Publication number: WO2002009240A1
Application number: PCT/DE2001/002372
Authority: WO
Inventors: Ulf Scheuerer
Original assignee: Siemens Aktiengesellschaft
Priority date: 2000-07-25
Filing date: 2001-06-27
Publication date: 2002-01-31
Also published as: EP1303891A1; US20040102101A1; EP1303891B1; US6863566B2; DE10036138C1; DE50115750D1

Abstract

A subassembly for installing in a housing (2) comprises a supporting plate (4) on which a plug-in connector (5) is mounted as a separate part. Said plug-in connector (5) extends through a connector opening in the housing. A base section (5a) of the plug-in connector (5) is introduced into a receptacle of the supporting plate (13), which allows for the movement play of the plug-in connector (5) in the plane of the supporting plate (4) that is required for installation.

Description

description

Assembly with housing plug

The invention relates to an assembly for installation in a housing, in particular gearbox or motor housing, of a motor vehicle, which comprises a support plate and a connector attached to the support plate and designed as a separate part, the connector being provided for this in the installed state through a connector opening protrude from the housing.

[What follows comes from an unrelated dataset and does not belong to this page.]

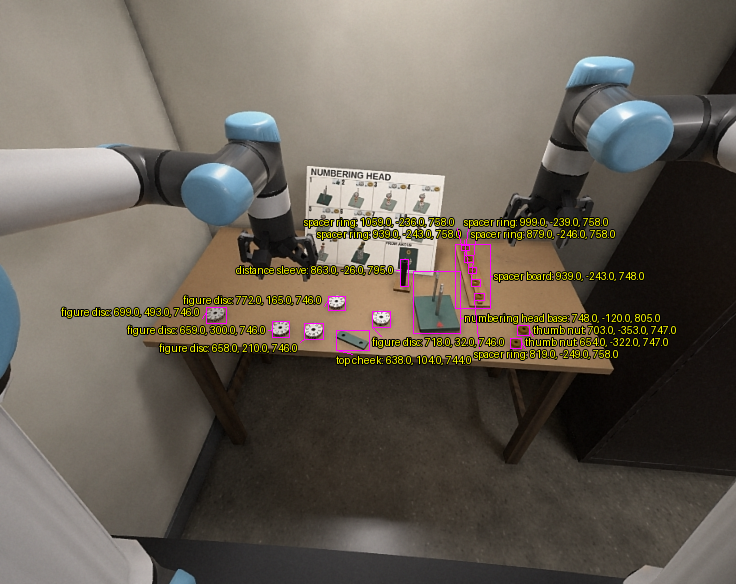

While electronic controls that were housed in the passenger compartment of the motor vehicle (motor vehicle) were previously used for engine and transmission control purposes, there is currently a trend towards integrating the control electronics and the associated sensors into the corresponding assembly (i.e. engine or transmission). The advantages of such a fully integrated engine or transmission control are increased reliability and lower costs.

Oil-tight connectors are used to route electrical signals out of the gearbox or motor housing. In order to ensure that the connector can be installed and sealed in a connector opening in the housing, suitable measures must be taken to compensate for installation tolerances in order to make the connector flexible. On the other hand, it should be noted that the connector, when installed, must meet high requirements for vibration resistance and long-term sealing in difficult environmental conditions (vibrations up to about 33 g, temperature changes in the range from -40 ° to 140 ° C, ATF oil as the ambient medium).

A gearbox connector is already known, the contact pins of which are attached in the base region to a lead frame which is guided in the support plate. Through a suitable design of the lead frame and a tiltable linkage the connector base on the support body, the connector can be flexibly aligned within a certain tolerance range. The difficulties of this solution are the relatively high space requirement (a certain minimum distance must be maintained between the support plate and the housing) and the risk of material fatigue occurring in the area of the connections between the contact pins and the lead frame.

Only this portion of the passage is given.